Rekordowo przystosowani Tybetańczycy

Na wysokości ponad 4000 m. n.p.m., na której przeciętny Europejczyk zaczyna mieć zadyszkę, a jego serce znacznie przyspiesza, żyją ludzie, których organizmy nic sobie nie robią z tego, że wdech dostarcza im zaledwie 60% cząsteczek tlenu w porównaniu z wdechem na poziomie morza. Zagadkę przystosowania Tybetańczyków do życia w ekstremalnych warunkach wyjaśnili niedawno naukowcy z University of California w Berkeley.

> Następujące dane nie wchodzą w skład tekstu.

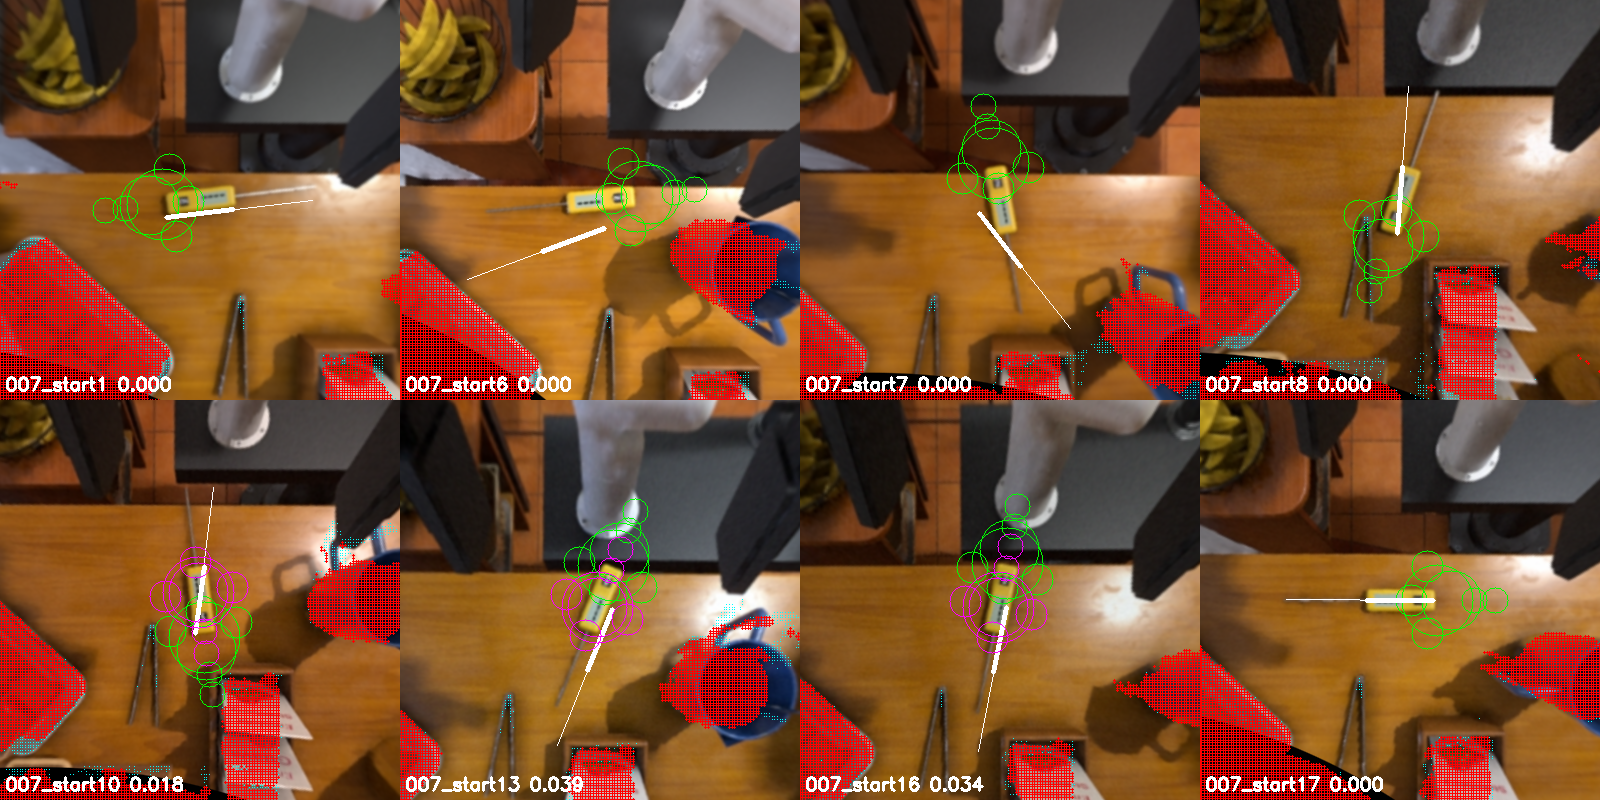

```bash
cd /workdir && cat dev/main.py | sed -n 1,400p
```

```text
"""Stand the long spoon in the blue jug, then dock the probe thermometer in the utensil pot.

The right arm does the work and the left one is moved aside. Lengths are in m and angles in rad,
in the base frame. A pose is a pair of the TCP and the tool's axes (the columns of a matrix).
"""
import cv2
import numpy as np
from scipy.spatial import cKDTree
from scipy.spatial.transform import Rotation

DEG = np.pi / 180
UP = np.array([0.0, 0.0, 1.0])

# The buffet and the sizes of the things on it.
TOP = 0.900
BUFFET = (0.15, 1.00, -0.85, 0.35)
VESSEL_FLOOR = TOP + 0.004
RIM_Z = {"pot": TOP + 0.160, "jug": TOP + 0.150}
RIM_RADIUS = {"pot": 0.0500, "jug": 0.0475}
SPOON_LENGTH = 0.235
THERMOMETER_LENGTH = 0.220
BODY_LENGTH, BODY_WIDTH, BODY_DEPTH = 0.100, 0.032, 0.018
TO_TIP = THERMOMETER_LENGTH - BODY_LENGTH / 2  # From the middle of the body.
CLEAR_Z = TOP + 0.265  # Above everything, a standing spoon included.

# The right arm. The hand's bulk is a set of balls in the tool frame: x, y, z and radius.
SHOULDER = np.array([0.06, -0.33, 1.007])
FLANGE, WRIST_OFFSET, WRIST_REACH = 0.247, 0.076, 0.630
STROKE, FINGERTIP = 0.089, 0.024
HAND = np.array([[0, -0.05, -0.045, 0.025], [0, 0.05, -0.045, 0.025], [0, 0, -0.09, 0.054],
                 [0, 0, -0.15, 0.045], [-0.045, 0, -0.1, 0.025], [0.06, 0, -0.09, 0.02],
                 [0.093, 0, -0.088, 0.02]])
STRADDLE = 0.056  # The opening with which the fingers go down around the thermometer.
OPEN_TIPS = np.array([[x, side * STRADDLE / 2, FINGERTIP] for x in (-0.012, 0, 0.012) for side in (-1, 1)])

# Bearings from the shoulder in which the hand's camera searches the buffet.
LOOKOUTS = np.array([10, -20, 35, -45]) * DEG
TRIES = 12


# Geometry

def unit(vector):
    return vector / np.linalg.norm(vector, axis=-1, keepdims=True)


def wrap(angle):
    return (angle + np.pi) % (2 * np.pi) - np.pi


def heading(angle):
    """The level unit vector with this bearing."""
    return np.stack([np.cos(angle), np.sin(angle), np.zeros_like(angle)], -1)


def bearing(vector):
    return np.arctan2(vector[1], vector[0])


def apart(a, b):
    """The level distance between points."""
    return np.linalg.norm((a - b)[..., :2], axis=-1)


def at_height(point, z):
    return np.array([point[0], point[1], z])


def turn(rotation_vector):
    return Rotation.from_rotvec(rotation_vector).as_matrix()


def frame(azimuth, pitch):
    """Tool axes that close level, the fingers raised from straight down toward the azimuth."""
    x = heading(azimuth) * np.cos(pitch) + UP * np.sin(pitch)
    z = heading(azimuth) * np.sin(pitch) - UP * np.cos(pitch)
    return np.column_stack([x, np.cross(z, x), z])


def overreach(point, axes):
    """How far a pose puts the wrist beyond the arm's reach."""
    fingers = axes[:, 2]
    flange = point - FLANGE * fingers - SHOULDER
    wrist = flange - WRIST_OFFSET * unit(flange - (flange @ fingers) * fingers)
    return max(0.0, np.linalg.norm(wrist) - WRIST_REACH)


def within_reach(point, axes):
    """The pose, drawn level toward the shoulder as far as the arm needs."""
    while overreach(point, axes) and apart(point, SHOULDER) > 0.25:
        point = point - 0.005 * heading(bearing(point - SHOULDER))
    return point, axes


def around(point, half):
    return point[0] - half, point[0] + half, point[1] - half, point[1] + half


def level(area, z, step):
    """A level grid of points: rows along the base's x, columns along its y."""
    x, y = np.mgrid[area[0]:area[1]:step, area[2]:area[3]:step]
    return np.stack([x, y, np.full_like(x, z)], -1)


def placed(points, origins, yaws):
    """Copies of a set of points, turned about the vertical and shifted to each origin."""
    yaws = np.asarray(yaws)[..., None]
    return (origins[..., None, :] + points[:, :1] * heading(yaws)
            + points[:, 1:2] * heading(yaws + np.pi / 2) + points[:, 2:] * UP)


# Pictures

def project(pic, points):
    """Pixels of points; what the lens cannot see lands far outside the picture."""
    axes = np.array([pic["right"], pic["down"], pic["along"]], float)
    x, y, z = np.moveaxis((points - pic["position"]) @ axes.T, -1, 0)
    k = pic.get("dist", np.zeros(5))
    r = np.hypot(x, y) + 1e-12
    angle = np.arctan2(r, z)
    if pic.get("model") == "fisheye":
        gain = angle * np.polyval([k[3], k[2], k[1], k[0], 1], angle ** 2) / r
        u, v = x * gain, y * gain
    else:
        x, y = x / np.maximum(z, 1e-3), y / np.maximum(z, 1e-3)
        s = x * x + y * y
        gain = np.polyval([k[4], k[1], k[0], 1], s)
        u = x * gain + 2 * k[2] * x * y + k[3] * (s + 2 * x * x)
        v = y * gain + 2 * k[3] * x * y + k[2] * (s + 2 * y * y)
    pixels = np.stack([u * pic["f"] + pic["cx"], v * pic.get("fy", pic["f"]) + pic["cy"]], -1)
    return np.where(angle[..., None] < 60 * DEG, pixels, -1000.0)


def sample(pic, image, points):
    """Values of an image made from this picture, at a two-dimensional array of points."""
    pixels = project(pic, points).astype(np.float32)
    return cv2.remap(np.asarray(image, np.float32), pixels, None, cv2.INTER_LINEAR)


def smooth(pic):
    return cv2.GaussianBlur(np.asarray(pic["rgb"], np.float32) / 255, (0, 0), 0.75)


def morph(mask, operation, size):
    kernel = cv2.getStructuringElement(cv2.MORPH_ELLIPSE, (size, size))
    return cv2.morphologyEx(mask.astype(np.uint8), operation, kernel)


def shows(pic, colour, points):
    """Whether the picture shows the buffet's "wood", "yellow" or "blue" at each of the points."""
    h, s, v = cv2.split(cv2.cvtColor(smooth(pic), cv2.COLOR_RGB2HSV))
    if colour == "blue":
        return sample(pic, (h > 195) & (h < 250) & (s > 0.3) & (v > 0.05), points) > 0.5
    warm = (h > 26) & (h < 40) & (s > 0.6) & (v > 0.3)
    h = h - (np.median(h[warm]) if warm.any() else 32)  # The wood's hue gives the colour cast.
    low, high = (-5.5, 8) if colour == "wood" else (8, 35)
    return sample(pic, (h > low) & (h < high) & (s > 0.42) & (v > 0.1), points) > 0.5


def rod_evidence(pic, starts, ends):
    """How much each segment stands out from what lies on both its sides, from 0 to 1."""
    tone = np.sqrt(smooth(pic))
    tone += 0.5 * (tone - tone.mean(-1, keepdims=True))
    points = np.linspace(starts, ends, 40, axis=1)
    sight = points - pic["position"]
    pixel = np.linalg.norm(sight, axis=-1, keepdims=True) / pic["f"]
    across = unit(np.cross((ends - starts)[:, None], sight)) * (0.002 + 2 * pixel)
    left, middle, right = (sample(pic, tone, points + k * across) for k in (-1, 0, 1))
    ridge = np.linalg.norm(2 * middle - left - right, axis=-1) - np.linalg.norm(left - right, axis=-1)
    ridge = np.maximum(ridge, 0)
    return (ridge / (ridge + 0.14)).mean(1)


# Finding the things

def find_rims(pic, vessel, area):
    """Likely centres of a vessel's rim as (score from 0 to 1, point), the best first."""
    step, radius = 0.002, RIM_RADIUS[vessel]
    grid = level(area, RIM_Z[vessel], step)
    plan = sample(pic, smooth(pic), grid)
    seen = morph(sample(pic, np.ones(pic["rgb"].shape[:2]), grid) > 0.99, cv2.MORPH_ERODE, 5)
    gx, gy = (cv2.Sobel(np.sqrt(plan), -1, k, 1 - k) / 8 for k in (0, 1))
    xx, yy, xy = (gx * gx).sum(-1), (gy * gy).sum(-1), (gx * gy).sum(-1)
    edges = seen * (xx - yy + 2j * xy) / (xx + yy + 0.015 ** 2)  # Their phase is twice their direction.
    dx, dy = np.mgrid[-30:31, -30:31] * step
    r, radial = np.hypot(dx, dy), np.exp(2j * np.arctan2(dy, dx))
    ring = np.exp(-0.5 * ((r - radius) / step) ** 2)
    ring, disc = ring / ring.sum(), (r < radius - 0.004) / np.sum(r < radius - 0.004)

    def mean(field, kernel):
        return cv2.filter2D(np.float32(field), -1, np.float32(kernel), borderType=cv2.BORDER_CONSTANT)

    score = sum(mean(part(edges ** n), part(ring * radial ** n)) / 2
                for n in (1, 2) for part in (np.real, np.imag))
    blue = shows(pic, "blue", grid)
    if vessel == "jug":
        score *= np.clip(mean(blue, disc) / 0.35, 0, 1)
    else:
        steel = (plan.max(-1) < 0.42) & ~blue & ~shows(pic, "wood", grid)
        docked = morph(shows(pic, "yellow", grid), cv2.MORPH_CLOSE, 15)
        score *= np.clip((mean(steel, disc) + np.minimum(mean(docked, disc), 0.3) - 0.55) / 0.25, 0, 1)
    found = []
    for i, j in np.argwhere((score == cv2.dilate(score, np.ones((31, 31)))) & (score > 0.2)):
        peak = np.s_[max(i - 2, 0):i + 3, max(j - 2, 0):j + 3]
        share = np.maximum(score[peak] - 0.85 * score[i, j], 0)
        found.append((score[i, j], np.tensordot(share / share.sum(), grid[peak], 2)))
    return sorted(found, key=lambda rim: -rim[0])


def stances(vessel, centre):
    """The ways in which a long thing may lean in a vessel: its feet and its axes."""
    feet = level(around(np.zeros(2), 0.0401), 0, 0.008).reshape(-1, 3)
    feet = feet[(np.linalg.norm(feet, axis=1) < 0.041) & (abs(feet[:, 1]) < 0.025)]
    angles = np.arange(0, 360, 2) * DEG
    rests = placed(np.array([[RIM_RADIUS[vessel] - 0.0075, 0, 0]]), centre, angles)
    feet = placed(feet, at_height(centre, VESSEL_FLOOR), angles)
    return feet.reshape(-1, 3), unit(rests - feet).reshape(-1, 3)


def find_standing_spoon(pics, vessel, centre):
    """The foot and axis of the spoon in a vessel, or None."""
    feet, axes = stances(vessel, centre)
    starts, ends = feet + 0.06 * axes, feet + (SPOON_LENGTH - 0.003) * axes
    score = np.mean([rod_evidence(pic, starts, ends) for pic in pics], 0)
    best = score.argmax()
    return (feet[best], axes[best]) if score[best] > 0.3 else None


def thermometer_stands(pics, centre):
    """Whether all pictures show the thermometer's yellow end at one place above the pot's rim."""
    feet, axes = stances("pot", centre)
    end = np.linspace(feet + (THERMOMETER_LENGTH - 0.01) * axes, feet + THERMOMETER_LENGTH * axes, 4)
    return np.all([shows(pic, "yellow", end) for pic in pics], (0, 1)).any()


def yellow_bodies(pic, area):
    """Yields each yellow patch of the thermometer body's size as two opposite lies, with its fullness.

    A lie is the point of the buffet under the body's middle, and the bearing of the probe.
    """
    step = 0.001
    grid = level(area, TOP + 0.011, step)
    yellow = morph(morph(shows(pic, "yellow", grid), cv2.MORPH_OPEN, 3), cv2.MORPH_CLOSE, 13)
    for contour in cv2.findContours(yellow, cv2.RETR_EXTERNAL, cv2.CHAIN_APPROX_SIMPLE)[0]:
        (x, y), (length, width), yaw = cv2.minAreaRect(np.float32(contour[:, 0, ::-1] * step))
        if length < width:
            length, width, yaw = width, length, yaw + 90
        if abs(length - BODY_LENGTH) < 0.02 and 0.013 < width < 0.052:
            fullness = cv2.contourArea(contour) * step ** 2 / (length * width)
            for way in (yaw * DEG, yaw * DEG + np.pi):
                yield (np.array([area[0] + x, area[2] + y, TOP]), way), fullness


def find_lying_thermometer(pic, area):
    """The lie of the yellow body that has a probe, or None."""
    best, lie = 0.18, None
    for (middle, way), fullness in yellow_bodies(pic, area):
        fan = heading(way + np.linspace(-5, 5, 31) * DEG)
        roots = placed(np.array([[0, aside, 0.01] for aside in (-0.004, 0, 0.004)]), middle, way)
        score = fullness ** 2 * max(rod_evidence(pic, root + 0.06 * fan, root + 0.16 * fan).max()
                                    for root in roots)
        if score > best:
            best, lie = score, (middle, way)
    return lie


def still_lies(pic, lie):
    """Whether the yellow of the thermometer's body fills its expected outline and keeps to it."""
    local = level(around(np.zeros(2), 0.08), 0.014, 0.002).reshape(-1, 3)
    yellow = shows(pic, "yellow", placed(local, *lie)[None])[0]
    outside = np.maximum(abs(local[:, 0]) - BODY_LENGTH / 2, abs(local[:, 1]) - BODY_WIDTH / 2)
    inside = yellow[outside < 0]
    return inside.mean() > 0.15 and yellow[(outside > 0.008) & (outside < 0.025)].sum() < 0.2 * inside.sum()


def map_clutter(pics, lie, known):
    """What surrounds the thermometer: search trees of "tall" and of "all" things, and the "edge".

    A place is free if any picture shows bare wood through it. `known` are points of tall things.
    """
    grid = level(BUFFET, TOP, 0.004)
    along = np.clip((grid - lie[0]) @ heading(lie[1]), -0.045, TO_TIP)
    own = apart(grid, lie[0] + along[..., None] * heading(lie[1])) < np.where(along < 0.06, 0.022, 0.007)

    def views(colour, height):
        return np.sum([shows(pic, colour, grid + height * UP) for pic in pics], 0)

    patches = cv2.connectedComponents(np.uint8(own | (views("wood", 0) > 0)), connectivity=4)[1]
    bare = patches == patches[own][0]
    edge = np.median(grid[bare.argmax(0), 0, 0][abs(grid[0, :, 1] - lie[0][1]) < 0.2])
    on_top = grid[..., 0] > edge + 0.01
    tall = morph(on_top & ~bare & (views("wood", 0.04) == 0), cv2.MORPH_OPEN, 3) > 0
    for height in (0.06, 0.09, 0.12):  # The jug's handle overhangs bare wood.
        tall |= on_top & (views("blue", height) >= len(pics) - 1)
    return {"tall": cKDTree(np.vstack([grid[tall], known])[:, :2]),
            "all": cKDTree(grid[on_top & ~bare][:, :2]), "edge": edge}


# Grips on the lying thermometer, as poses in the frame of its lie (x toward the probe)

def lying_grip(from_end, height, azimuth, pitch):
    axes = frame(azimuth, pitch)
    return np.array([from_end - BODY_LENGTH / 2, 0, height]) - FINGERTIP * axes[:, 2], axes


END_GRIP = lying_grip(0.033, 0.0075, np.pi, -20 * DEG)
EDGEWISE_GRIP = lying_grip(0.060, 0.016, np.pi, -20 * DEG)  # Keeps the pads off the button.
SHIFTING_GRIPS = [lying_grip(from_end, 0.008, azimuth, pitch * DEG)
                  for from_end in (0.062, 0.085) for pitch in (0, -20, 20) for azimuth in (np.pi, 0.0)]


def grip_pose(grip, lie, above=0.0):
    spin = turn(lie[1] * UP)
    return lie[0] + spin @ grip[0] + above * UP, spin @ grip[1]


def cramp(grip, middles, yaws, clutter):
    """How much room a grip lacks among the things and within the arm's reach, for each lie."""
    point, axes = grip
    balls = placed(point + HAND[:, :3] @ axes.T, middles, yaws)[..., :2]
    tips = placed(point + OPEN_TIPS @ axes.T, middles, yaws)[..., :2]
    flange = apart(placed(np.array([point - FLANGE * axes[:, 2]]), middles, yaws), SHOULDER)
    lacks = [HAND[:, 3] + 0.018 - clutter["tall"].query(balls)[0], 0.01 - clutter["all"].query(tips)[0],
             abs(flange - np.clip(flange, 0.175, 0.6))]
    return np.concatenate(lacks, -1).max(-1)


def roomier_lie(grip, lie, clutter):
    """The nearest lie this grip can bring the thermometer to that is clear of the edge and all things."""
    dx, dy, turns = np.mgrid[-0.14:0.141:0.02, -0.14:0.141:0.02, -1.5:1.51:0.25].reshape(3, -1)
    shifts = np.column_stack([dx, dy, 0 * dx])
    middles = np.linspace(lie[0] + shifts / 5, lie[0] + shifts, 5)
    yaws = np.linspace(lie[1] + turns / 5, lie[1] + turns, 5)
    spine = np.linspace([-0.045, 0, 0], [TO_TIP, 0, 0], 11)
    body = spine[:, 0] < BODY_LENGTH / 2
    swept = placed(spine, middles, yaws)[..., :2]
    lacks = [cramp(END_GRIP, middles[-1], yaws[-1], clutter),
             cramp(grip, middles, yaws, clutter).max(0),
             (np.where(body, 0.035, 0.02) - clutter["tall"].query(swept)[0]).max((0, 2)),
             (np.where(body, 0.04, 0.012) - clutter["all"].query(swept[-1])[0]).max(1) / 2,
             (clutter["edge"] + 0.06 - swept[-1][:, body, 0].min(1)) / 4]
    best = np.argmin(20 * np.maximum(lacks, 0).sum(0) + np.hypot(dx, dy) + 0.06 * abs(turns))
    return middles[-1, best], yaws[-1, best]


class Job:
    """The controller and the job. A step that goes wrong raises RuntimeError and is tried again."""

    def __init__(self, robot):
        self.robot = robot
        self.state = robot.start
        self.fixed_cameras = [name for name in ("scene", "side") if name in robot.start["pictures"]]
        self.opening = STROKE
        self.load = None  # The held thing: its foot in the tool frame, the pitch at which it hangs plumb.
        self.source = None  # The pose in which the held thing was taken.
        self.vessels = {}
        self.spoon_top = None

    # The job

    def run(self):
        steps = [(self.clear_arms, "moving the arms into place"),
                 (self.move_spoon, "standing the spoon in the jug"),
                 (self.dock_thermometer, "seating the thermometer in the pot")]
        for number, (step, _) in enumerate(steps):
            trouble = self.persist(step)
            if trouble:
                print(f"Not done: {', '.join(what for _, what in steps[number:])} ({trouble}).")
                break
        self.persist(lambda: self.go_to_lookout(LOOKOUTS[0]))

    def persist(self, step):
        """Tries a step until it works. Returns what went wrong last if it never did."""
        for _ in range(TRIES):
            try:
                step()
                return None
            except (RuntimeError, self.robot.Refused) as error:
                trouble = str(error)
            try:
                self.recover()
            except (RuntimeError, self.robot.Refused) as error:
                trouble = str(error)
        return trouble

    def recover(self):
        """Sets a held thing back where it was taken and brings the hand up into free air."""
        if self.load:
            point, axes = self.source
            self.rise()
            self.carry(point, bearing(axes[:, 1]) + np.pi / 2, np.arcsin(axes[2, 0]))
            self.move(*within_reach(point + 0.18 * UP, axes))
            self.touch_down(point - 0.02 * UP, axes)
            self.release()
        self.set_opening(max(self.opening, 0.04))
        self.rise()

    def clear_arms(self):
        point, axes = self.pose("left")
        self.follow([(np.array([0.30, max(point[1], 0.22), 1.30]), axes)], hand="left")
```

Porównanie 50 genomów mieszkańców Tybetu z 40 genomami Chińczyków Han, będących przedstawicielami najliczniejszej grupy etnicznej w Chinach, wykazało, że mieszkańcy Himalajów rekordowo szybko przystosowali się do mniejszego stężenia tlenu w powietrzu. Proces przystosowawczy trwał niespełna trzy tysiące lat.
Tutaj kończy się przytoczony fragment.